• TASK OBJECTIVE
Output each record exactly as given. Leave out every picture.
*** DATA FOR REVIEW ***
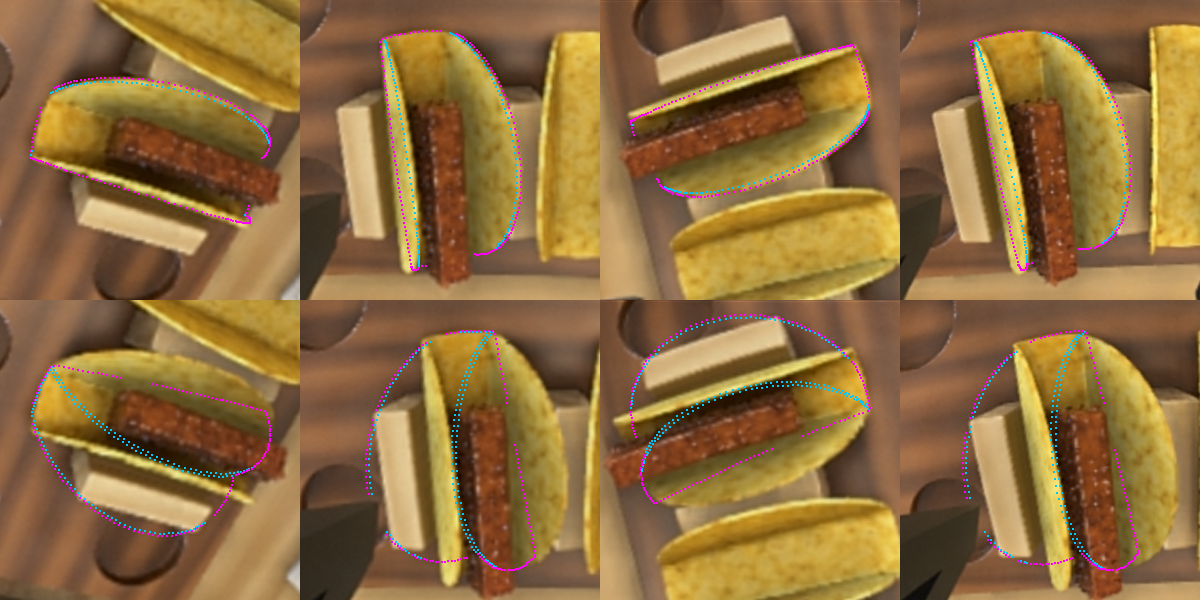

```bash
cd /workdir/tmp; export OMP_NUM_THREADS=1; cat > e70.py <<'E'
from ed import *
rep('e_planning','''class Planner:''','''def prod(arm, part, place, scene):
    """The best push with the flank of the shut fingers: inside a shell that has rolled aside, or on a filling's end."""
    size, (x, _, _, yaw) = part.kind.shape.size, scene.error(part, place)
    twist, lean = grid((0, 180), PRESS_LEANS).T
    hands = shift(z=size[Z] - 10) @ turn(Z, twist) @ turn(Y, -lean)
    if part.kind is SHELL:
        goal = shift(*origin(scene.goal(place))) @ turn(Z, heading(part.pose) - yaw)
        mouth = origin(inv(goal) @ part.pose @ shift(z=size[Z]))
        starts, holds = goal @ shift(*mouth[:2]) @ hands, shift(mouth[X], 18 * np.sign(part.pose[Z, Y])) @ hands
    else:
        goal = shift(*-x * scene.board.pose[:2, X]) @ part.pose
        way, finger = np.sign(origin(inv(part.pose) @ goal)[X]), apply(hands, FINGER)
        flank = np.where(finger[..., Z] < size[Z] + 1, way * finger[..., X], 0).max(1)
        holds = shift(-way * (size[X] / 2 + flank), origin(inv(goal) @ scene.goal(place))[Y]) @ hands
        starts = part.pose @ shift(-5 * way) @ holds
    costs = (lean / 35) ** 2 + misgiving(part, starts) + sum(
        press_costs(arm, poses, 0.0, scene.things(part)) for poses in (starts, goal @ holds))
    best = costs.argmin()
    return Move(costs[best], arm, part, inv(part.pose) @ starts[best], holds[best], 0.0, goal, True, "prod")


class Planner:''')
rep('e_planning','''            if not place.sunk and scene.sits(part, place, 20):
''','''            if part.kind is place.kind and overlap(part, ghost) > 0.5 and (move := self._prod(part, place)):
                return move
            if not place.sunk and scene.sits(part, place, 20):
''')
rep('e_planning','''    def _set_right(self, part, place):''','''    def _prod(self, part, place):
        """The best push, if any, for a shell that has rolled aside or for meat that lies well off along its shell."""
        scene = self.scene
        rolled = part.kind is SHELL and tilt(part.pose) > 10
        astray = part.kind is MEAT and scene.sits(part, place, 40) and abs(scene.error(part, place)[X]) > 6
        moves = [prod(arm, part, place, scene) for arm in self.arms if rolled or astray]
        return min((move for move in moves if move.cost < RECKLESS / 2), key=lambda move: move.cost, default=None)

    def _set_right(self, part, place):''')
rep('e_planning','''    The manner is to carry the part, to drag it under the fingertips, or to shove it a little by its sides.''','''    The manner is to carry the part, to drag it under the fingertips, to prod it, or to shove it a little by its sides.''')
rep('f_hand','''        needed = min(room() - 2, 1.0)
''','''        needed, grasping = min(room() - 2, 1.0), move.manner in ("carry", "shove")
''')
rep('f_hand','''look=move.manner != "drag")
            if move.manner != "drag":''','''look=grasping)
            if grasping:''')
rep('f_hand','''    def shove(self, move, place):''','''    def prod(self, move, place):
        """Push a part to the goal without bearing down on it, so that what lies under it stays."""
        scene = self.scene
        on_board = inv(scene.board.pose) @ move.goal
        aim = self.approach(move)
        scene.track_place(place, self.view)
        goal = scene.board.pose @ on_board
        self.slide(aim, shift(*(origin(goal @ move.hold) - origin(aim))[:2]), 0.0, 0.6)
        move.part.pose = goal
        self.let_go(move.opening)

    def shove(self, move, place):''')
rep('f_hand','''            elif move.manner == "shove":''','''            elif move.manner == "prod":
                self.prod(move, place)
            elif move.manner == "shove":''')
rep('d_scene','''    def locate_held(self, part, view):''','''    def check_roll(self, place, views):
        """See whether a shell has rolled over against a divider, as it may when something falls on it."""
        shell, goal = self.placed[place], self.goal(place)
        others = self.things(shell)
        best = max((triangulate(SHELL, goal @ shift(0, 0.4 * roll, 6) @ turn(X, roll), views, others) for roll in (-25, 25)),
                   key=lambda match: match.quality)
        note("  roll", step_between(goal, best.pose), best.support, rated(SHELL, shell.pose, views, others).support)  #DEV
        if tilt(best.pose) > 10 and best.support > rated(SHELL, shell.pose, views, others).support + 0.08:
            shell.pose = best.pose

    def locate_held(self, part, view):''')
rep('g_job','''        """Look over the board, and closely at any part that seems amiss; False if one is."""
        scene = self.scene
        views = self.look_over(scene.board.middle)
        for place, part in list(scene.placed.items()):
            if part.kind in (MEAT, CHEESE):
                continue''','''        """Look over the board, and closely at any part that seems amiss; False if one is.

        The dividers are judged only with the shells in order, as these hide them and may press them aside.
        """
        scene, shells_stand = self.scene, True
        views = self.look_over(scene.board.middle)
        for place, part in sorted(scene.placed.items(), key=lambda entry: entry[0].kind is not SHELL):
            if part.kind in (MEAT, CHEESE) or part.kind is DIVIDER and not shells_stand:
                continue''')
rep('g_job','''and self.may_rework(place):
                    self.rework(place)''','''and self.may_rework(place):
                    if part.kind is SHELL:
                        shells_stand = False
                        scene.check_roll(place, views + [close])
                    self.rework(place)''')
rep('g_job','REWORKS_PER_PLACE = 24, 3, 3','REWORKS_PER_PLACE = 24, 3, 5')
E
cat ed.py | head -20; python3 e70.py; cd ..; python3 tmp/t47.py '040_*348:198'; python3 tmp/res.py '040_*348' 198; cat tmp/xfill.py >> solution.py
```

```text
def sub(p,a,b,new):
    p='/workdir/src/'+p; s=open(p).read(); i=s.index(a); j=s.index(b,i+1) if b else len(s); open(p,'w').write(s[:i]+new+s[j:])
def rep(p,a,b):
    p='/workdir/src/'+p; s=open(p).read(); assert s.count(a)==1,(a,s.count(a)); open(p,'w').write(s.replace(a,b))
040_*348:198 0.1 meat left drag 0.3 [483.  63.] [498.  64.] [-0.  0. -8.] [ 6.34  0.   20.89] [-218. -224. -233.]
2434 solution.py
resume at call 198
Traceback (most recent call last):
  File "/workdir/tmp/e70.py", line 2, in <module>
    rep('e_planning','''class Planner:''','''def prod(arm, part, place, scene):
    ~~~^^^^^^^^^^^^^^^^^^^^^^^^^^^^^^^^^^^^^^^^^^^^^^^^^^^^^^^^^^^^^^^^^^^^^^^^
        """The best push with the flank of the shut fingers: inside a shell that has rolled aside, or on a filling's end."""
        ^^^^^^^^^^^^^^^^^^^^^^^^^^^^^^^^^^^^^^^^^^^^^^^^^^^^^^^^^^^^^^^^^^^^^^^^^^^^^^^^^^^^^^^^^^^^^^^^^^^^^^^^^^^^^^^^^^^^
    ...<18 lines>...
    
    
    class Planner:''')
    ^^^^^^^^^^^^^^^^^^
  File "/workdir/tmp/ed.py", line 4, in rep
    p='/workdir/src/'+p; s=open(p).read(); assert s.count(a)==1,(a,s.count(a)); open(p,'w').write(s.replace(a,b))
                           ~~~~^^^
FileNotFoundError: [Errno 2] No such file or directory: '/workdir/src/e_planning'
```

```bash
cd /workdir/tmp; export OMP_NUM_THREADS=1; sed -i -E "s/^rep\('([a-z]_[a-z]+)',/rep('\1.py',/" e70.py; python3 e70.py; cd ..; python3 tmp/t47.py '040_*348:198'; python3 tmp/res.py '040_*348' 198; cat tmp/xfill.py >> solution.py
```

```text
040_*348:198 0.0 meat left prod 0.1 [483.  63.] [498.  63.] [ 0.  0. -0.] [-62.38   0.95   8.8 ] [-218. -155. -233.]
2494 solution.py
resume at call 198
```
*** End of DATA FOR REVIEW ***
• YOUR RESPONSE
```bash
cd /workdir/tmp; export OMP_NUM_THREADS=1; cat > e70.py <<'E'
from ed import *
rep('e_planning','''class Planner:''','''def prod(arm, part, place, scene):
    """The best push with the flank of the shut fingers: inside a shell that has rolled aside, or on a filling's end."""
    size, (x, _, _, yaw) = part.kind.shape.size, scene.error(part, place)
    twist, lean = grid((0, 180), PRESS_LEANS).T
    hands = shift(z=size[Z] - 10) @ turn(Z, twist) @ turn(Y, -lean)
    if part.kind is SHELL:
        goal = shift(*origin(scene.goal(place))) @ turn(Z, heading(part.pose) - yaw)
        mouth = origin(inv(goal) @ part.pose @ shift(z=size[Z]))
        starts, holds = goal @ shift(*mouth[:2]) @ hands, shift(mouth[X], 18 * np.sign(part.pose[Z, Y])) @ hands
    else:
        goal = shift(*-x * scene.board.pose[:2, X]) @ part.pose
        way, finger = np.sign(origin(inv(part.pose) @ goal)[X]), apply(hands, FINGER)
        flank = np.where(finger[..., Z] < size[Z] + 1, way * finger[..., X], 0).max(1)
        holds = shift(-way * (size[X] / 2 + flank), origin(inv(goal) @ scene.goal(place))[Y]) @ hands
        starts = part.pose @ shift(-5 * way) @ holds
    costs = (lean / 35) ** 2 + misgiving(part, starts) + sum(
        press_costs(arm, poses, 0.0, scene.things(part)) for poses in (starts, goal @ holds))
    best = costs.argmin()
    return Move(costs[best], arm, part, inv(part.pose) @ starts[best], holds[best], 0.0, goal, True, "prod")


class Planner:''')
rep('e_planning','''            if not place.sunk and scene.sits(part, place, 20):
''','''            if part.kind is place.kind and overlap(part, ghost) > 0.5 and (move := self._prod(part, place)):
                return move
            if not place.sunk and scene.sits(part, place, 20):
''')
rep('e_planning','''    def _set_right(self, part, place):''','''    def _prod(self, part, place):
        """The best push, if any, for a shell that has rolled aside or for meat that lies well off along its shell."""
        scene = self.scene
        rolled = part.kind is SHELL and tilt(part.pose) > 10
        astray = part.kind is MEAT and scene.sits(part, place, 40) and abs(scene.error(part, place)[X]) > 6
        moves = [prod(arm, part, place, scene) for arm in self.arms if rolled or astray]
        return min((move for move in moves if move.cost < RECKLESS / 2), key=lambda move: move.cost, default=None)

    def _set_right(self, part, place):''')
rep('e_planning','''    The manner is to carry the part, to drag it under the fingertips, or to shove it a little by its sides.''','''    The manner is to carry the part, to drag it under the fingertips, to prod it, or to shove it a little by its sides.''')
rep('f_hand','''        needed = min(room() - 2, 1.0)
''','''        needed, grasping = min(room() - 2, 1.0), move.manner in ("carry", "shove")
''')
rep('f_hand','''look=move.manner != "drag")
            if move.manner != "drag":''','''look=grasping)
            if grasping:''')
rep('f_hand','''    def shove(self, move, place):''','''    def prod(self, move, place):
        """Push a part to the goal without bearing down on it, so that what lies under it stays."""
        scene = self.scene
        on_board = inv(scene.board.pose) @ move.goal
        aim = self.approach(move)
        scene.track_place(place, self.view)
        goal = scene.board.pose @ on_board
        self.slide(aim, shift(*(origin(goal @ move.hold) - origin(aim))[:2]), 0.0, 0.6)
        move.part.pose = goal
        self.let_go(move.opening)

    def shove(self, move, place):''')
rep('f_hand','''            elif move.manner == "shove":''','''            elif move.manner == "prod":
                self.prod(move, place)
            elif move.manner == "shove":''')
rep('d_scene','''    def locate_held(self, part, view):''','''    def check_roll(self, place, views):
        """See whether a shell has rolled over against a divider, as it may when something falls on it."""
        shell, goal = self.placed[place], self.goal(place)
        others = self.things(shell)
        best = max((triangulate(SHELL, goal @ shift(0, 0.4 * roll, 6) @ turn(X, roll), views, others) for roll in (-25, 25)),
                   key=lambda match: match.quality)
        note("  roll", step_between(goal, best.pose), best.support, rated(SHELL, shell.pose, views, others).support)  #DEV
        if tilt(best.pose) > 10 and best.support > rated(SHELL, shell.pose, views, others).support + 0.08:
            shell.pose = best.pose

    def locate_held(self, part, view):''')
rep('g_job','''        """Look over the board, and closely at any part that seems amiss; False if one is."""
        scene = self.scene
        views = self.look_over(scene.board.middle)
        for place, part in list(scene.placed.items()):
            if part.kind in (MEAT, CHEESE):
                continue''','''        """Look over the board, and closely at any part that seems amiss; False if one is.

        The dividers are judged only with the shells in order, as these hide them and may press them aside.
        """
        scene, shells_stand = self.scene, True
        views = self.look_over(scene.board.middle)
        for place, part in sorted(scene.placed.items(), key=lambda entry: entry[0].kind is not SHELL):
            if part.kind in (MEAT, CHEESE) or part.kind is DIVIDER and not shells_stand:
                continue''')
rep('g_job','''and self.may_rework(place):
                    self.rework(place)''','''and self.may_rework(place):
                    if part.kind is SHELL:
                        shells_stand = False
                        scene.check_roll(place, views + [close])
                    self.rework(place)''')
rep('g_job','REWORKS_PER_PLACE = 24, 3, 3','REWORKS_PER_PLACE = 24, 3, 5')
E
cat ed.py | head -20; python3 e70.py; cd ..; python3 tmp/t47.py '040_*348:198'; python3 tmp/res.py '040_*348' 198; cat tmp/xfill.py >> solution.py
```

```text
def sub(p,a,b,new):
    p='/workdir/src/'+p; s=open(p).read(); i=s.index(a); j=s.index(b,i+1) if b else len(s); open(p,'w').write(s[:i]+new+s[j:])
def rep(p,a,b):
    p='/workdir/src/'+p; s=open(p).read(); assert s.count(a)==1,(a,s.count(a)); open(p,'w').write(s.replace(a,b))
040_*348:198 0.1 meat left drag 0.3 [483.  63.] [498.  64.] [-0.  0. -8.] [ 6.34  0.   20.89] [-218. -224. -233.]
2434 solution.py
resume at call 198
Traceback (most recent call last):
  File "/workdir/tmp/e70.py", line 2, in <module>
    rep('e_planning','''class Planner:''','''def prod(arm, part, place, scene):
    ~~~^^^^^^^^^^^^^^^^^^^^^^^^^^^^^^^^^^^^^^^^^^^^^^^^^^^^^^^^^^^^^^^^^^^^^^^^
        """The best push with the flank of the shut fingers: inside a shell that has rolled aside, or on a filling's end."""
        ^^^^^^^^^^^^^^^^^^^^^^^^^^^^^^^^^^^^^^^^^^^^^^^^^^^^^^^^^^^^^^^^^^^^^^^^^^^^^^^^^^^^^^^^^^^^^^^^^^^^^^^^^^^^^^^^^^^^
    ...<18 lines>...
    
    
    class Planner:''')
    ^^^^^^^^^^^^^^^^^^
  File "/workdir/tmp/ed.py", line 4, in rep
    p='/workdir/src/'+p; s=open(p).read(); assert s.count(a)==1,(a,s.count(a)); open(p,'w').write(s.replace(a,b))
                           ~~~~^^^
FileNotFoundError: [Errno 2] No such file or directory: '/workdir/src/e_planning'
```

```bash
cd /workdir/tmp; export OMP_NUM_THREADS=1; sed -i -E "s/^rep\('([a-z]_[a-z]+)',/rep('\1.py',/" e70.py; python3 e70.py; cd ..; python3 tmp/t47.py '040_*348:198'; python3 tmp/res.py '040_*348' 198; cat tmp/xfill.py >> solution.py
```

```text
040_*348:198 0.0 meat left prod 0.1 [483.  63.] [498.  63.] [ 0.  0. -0.] [-62.38   0.95   8.8 ] [-218. -155. -233.]
2494 solution.py
resume at call 198
```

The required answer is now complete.